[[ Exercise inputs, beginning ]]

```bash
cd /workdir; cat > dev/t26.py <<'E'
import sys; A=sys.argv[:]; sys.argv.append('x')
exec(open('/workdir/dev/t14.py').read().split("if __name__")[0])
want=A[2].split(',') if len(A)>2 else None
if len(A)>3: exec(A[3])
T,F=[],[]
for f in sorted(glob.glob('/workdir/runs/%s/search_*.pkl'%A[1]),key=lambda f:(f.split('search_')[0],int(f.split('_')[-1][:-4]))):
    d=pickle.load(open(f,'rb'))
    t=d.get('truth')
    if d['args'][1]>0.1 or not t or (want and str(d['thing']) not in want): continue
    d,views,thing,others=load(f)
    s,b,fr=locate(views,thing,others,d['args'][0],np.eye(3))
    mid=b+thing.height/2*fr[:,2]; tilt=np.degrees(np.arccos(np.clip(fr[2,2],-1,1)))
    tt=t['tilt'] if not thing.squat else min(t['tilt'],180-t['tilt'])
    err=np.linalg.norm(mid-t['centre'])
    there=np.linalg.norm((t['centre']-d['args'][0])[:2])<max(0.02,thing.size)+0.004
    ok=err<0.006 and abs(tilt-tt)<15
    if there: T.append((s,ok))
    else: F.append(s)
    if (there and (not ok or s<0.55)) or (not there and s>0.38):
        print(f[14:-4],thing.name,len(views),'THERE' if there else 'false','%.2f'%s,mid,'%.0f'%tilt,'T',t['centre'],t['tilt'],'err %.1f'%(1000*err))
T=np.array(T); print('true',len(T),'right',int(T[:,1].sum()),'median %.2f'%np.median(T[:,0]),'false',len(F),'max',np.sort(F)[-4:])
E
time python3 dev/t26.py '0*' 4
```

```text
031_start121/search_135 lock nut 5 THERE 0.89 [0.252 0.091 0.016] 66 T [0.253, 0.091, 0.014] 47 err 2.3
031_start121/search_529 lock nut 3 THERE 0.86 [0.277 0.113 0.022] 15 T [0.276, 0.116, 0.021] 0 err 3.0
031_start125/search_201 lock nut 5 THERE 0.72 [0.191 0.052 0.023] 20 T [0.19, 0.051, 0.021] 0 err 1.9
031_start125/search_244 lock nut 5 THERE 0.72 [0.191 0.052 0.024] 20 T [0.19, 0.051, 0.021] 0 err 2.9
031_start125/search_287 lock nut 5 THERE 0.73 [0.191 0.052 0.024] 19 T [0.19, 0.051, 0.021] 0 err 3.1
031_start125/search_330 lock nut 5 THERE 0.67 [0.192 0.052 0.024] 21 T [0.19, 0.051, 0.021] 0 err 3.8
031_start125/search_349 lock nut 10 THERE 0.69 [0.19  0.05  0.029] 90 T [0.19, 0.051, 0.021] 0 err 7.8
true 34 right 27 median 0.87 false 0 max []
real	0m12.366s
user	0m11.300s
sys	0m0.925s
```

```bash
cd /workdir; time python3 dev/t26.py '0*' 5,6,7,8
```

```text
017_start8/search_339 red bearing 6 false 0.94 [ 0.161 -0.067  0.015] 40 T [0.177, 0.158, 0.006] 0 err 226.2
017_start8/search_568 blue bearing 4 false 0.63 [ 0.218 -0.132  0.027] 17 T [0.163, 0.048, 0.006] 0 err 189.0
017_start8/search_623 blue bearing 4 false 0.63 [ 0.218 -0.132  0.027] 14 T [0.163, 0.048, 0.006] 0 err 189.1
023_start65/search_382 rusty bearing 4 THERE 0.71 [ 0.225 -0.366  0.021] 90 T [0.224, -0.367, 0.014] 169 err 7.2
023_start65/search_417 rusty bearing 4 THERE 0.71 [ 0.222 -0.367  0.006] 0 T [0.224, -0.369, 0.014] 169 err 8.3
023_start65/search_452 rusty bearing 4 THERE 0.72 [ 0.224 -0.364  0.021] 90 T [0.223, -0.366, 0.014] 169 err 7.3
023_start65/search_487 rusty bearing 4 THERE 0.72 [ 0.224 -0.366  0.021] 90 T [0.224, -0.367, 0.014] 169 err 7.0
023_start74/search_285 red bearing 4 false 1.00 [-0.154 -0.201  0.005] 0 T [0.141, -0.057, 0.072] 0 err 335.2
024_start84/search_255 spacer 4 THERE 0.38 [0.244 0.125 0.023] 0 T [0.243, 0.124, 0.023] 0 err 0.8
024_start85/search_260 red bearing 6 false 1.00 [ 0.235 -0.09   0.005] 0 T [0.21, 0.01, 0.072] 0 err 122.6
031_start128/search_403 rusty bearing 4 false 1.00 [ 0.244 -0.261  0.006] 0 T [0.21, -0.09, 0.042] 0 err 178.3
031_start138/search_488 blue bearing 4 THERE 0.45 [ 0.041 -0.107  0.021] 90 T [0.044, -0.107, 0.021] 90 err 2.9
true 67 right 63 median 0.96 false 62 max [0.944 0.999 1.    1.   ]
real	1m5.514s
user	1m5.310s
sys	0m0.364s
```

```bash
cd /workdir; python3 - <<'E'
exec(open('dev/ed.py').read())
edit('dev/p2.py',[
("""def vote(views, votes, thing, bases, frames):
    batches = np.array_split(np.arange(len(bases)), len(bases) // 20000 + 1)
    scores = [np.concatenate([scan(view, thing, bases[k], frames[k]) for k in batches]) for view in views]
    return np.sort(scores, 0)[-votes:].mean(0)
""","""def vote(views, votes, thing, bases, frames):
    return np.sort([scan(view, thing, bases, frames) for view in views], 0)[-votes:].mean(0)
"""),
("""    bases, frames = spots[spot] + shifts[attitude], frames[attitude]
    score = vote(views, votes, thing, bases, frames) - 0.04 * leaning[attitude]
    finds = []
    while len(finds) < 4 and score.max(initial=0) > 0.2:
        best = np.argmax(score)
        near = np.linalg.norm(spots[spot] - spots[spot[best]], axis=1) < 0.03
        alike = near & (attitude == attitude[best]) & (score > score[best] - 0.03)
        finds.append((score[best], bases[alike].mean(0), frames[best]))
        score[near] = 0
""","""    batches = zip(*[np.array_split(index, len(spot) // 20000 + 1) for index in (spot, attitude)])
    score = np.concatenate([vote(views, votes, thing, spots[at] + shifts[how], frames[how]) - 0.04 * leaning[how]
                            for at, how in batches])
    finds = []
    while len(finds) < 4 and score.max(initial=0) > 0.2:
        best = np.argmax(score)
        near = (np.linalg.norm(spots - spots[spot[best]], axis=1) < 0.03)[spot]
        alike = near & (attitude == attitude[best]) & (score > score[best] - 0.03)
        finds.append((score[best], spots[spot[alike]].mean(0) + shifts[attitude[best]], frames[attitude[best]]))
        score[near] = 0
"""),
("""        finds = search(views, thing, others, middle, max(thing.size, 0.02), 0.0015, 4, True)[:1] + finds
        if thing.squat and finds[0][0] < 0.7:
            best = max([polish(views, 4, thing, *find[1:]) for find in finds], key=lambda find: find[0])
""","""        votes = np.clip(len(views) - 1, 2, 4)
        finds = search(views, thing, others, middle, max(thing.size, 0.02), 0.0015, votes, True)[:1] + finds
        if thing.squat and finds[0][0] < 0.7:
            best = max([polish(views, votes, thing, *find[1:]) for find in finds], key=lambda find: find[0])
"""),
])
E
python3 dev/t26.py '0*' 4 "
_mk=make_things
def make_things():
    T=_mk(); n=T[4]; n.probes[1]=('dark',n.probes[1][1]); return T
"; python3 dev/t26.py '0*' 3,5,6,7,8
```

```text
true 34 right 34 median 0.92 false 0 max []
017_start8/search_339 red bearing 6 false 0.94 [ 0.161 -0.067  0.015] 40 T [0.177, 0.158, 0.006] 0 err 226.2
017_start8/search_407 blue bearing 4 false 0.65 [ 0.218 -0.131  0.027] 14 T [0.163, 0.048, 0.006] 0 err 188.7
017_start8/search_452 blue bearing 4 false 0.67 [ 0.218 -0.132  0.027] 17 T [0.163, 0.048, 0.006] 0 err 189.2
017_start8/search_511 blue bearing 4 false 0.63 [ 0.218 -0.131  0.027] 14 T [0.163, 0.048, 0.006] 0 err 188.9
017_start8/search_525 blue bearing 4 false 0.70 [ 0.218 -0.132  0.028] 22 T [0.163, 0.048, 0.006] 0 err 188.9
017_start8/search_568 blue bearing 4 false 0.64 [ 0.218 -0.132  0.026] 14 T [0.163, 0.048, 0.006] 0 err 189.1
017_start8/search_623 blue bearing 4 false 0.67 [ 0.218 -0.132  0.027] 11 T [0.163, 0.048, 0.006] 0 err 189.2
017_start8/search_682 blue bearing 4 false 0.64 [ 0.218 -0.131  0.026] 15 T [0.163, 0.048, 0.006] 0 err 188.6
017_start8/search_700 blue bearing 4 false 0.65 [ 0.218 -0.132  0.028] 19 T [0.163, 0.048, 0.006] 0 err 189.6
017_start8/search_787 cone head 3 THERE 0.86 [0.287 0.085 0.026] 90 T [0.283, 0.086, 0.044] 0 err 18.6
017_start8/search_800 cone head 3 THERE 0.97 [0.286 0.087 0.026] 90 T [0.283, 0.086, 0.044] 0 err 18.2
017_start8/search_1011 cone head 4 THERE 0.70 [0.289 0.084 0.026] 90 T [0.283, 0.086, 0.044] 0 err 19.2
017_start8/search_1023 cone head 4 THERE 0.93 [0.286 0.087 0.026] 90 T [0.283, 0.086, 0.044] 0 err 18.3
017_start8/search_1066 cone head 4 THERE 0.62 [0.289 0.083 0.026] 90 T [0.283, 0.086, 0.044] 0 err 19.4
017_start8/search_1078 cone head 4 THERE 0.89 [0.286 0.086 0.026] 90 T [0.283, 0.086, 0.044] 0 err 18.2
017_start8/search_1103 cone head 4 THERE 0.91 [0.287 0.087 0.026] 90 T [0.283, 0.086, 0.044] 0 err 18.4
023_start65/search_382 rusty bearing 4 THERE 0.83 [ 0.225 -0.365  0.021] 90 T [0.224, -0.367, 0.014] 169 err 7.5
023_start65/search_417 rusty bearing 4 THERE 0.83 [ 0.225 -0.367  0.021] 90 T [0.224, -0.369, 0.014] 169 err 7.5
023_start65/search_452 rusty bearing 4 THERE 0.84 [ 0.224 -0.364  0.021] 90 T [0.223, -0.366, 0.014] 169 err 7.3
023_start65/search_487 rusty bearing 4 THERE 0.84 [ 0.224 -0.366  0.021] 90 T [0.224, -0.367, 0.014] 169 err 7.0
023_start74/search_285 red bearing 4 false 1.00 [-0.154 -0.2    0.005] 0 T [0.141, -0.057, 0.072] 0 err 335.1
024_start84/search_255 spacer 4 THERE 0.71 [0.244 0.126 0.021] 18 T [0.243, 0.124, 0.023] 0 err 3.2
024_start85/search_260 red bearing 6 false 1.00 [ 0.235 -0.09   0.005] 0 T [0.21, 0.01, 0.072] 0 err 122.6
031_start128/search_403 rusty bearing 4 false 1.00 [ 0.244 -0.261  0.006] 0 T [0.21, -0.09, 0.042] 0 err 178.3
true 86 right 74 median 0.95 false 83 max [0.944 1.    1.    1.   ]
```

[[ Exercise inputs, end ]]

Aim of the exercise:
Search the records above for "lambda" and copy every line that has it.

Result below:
for f in sorted(glob.glob('/workdir/runs/%s/search_*.pkl'%A[1]),key=lambda f:(f.split('search_')[0],int(f.split('_')[-1][:-4]))):
            best = max([polish(views, 4, thing, *find[1:]) for find in finds], key=lambda find: find[0])
            best = max([polish(views, votes, thing, *find[1:]) for find in finds], key=lambda find: find[0])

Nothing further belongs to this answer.